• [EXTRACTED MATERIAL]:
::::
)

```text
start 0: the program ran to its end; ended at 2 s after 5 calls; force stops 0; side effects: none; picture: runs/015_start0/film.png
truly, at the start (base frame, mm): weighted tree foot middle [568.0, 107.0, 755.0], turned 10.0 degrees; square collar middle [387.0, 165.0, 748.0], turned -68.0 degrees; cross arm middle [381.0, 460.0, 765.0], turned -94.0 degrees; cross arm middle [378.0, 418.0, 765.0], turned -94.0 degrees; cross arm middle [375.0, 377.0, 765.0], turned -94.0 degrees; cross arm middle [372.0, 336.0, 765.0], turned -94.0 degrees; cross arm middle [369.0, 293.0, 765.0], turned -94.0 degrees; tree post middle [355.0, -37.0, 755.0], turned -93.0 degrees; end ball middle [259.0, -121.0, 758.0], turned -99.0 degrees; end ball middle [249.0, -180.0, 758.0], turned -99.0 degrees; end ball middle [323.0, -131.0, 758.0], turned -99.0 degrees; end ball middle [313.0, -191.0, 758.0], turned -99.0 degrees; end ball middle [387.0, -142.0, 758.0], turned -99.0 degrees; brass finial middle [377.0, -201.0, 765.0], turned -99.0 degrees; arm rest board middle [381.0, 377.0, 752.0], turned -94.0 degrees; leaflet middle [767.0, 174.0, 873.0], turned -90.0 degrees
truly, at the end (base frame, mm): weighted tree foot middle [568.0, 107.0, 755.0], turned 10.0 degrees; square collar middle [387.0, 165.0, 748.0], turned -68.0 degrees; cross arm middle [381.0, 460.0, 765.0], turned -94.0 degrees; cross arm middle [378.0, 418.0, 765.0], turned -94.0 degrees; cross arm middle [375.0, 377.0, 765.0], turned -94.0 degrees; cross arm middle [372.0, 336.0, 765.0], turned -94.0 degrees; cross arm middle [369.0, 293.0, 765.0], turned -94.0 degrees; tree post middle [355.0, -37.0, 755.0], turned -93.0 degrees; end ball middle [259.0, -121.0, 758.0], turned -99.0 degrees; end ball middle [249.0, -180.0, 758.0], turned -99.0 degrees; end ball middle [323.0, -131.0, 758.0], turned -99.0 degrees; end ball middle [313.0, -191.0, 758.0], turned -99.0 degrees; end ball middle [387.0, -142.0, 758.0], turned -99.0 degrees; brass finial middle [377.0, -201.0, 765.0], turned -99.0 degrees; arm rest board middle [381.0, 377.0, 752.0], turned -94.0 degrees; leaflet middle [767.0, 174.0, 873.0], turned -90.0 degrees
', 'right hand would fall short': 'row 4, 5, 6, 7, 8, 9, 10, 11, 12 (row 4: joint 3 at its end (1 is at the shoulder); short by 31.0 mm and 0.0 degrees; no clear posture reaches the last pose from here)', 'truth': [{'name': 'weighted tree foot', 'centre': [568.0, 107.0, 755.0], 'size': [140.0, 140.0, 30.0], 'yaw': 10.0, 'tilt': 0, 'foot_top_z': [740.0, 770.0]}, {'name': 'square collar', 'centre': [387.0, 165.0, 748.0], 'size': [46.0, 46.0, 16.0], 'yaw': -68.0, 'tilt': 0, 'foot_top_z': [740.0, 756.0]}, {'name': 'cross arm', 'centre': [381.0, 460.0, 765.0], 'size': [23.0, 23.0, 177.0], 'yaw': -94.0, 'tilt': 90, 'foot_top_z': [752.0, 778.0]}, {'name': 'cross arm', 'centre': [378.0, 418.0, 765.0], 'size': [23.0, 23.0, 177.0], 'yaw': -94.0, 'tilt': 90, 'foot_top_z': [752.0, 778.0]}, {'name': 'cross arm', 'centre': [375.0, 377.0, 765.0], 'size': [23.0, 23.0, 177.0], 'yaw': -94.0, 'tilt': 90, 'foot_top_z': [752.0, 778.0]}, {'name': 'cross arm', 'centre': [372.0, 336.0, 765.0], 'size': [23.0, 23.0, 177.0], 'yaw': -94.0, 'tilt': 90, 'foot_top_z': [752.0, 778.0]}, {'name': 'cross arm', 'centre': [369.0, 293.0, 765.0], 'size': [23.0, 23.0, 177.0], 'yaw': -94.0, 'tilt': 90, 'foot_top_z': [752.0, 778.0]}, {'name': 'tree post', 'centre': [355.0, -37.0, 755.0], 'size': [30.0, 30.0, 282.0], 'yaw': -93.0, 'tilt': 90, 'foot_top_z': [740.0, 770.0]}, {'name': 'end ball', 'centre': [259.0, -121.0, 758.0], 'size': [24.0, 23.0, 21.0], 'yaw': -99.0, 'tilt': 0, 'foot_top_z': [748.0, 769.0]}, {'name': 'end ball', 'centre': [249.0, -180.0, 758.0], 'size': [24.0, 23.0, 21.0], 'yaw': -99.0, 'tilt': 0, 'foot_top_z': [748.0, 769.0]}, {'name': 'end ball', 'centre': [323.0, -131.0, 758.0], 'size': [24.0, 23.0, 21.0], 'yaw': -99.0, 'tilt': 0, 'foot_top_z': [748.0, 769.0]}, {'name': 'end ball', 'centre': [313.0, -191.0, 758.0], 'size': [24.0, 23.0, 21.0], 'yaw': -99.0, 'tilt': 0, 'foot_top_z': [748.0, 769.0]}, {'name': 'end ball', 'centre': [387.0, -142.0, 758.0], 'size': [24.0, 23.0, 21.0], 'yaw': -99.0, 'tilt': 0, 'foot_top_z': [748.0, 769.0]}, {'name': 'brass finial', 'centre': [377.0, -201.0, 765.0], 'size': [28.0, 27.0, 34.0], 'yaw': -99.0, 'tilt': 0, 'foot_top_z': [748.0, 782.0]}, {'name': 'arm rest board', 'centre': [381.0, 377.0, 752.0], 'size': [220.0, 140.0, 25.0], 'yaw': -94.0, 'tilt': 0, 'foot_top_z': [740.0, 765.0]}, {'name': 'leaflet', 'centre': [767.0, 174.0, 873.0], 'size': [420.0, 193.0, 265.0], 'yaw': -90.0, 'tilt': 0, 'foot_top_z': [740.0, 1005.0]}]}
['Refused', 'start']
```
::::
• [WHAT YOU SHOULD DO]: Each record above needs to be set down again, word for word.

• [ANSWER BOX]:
)

```text
start 0: the program ran to its end; ended at 2 s after 5 calls; force stops 0; side effects: none; picture: runs/015_start0/film.png
truly, at the start (base frame, mm): weighted tree foot middle [568.0, 107.0, 755.0], turned 10.0 degrees; square collar middle [387.0, 165.0, 748.0], turned -68.0 degrees; cross arm middle [381.0, 460.0, 765.0], turned -94.0 degrees; cross arm middle [378.0, 418.0, 765.0], turned -94.0 degrees; cross arm middle [375.0, 377.0, 765.0], turned -94.0 degrees; cross arm middle [372.0, 336.0, 765.0], turned -94.0 degrees; cross arm middle [369.0, 293.0, 765.0], turned -94.0 degrees; tree post middle [355.0, -37.0, 755.0], turned -93.0 degrees; end ball middle [259.0, -121.0, 758.0], turned -99.0 degrees; end ball middle [249.0, -180.0, 758.0], turned -99.0 degrees; end ball middle [323.0, -131.0, 758.0], turned -99.0 degrees; end ball middle [313.0, -191.0, 758.0], turned -99.0 degrees; end ball middle [387.0, -142.0, 758.0], turned -99.0 degrees; brass finial middle [377.0, -201.0, 765.0], turned -99.0 degrees; arm rest board middle [381.0, 377.0, 752.0], turned -94.0 degrees; leaflet middle [767.0, 174.0, 873.0], turned -90.0 degrees
truly, at the end (base frame, mm): weighted tree foot middle [568.0, 107.0, 755.0], turned 10.0 degrees; square collar middle [387.0, 165.0, 748.0], turned -68.0 degrees; cross arm middle [381.0, 460.0, 765.0], turned -94.0 degrees; cross arm middle [378.0, 418.0, 765.0], turned -94.0 degrees; cross arm middle [375.0, 377.0, 765.0], turned -94.0 degrees; cross arm middle [372.0, 336.0, 765.0], turned -94.0 degrees; cross arm middle [369.0, 293.0, 765.0], turned -94.0 degrees; tree post middle [355.0, -37.0, 755.0], turned -93.0 degrees; end ball middle [259.0, -121.0, 758.0], turned -99.0 degrees; end ball middle [249.0, -180.0, 758.0], turned -99.0 degrees; end ball middle [323.0, -131.0, 758.0], turned -99.0 degrees; end ball middle [313.0, -191.0, 758.0], turned -99.0 degrees; end ball middle [387.0, -142.0, 758.0], turned -99.0 degrees; brass finial middle [377.0, -201.0, 765.0], turned -99.0 degrees; arm rest board middle [381.0, 377.0, 752.0], turned -94.0 degrees; leaflet middle [767.0, 174.0, 873.0], turned -90.0 degrees
', 'right hand would fall short': 'row 4, 5, 6, 7, 8, 9, 10, 11, 12 (row 4: joint 3 at its end (1 is at the shoulder); short by 31.0 mm and 0.0 degrees; no clear posture reaches the last pose from here)', 'truth': [{'name': 'weighted tree foot', 'centre': [568.0, 107.0, 755.0], 'size': [140.0, 140.0, 30.0], 'yaw': 10.0, 'tilt': 0, 'foot_top_z': [740.0, 770.0]}, {'name': 'square collar', 'centre': [387.0, 165.0, 748.0], 'size': [46.0, 46.0, 16.0], 'yaw': -68.0, 'tilt': 0, 'foot_top_z': [740.0, 756.0]}, {'name': 'cross arm', 'centre': [381.0, 460.0, 765.0], 'size': [23.0, 23.0, 177.0], 'yaw': -94.0, 'tilt': 90, 'foot_top_z': [752.0, 778.0]}, {'name': 'cross arm', 'centre': [378.0, 418.0, 765.0], 'size': [23.0, 23.0, 177.0], 'yaw': -94.0, 'tilt': 90, 'foot_top_z': [752.0, 778.0]}, {'name': 'cross arm', 'centre': [375.0, 377.0, 765.0], 'size': [23.0, 23.0, 177.0], 'yaw': -94.0, 'tilt': 90, 'foot_top_z': [752.0, 778.0]}, {'name': 'cross arm', 'centre': [372.0, 336.0, 765.0], 'size': [23.0, 23.0, 177.0], 'yaw': -94.0, 'tilt': 90, 'foot_top_z': [752.0, 778.0]}, {'name': 'cross arm', 'centre': [369.0, 293.0, 765.0], 'size': [23.0, 23.0, 177.0], 'yaw': -94.0, 'tilt': 90, 'foot_top_z': [752.0, 778.0]}, {'name': 'tree post', 'centre': [355.0, -37.0, 755.0], 'size': [30.0, 30.0, 282.0], 'yaw': -93.0, 'tilt': 90, 'foot_top_z': [740.0, 770.0]}, {'name': 'end ball', 'centre': [259.0, -121.0, 758.0], 'size': [24.0, 23.0, 21.0], 'yaw': -99.0, 'tilt': 0, 'foot_top_z': [748.0, 769.0]}, {'name': 'end ball', 'centre': [249.0, -180.0, 758.0], 'size': [24.0, 23.0, 21.0], 'yaw': -99.0, 'tilt': 0, 'foot_top_z': [748.0, 769.0]}, {'name': 'end ball', 'centre': [323.0, -131.0, 758.0], 'size': [24.0, 23.0, 21.0], 'yaw': -99.0, 'tilt': 0, 'foot_top_z': [748.0, 769.0]}, {'name': 'end ball', 'centre': [313.0, -191.0, 758.0], 'size': [24.0, 23.0, 21.0], 'yaw': -99.0, 'tilt': 0, 'foot_top_z': [748.0, 769.0]}, {'name': 'end ball', 'centre': [387.0, -142.0, 758.0], 'size': [24.0, 23.0, 21.0], 'yaw': -99.0, 'tilt': 0, 'foot_top_z': [748.0, 769.0]}, {'name': 'brass finial', 'centre': [377.0, -201.0, 765.0], 'size': [28.0, 27.0, 34.0], 'yaw': -99.0, 'tilt': 0, 'foot_top_z': [748.0, 782.0]}, {'name': 'arm rest board', 'centre': [381.0, 377.0, 752.0], 'size': [220.0, 140.0, 25.0], 'yaw': -94.0, 'tilt': 0, 'foot_top_z': [740.0, 765.0]}, {'name': 'leaflet', 'centre': [767.0, 174.0, 873.0], 'size': [420.0, 193.0, 265.0], 'yaw': -90.0, 'tilt': 0, 'foot_top_z': [740.0, 1005.0]}]}
['Refused', 'start']
```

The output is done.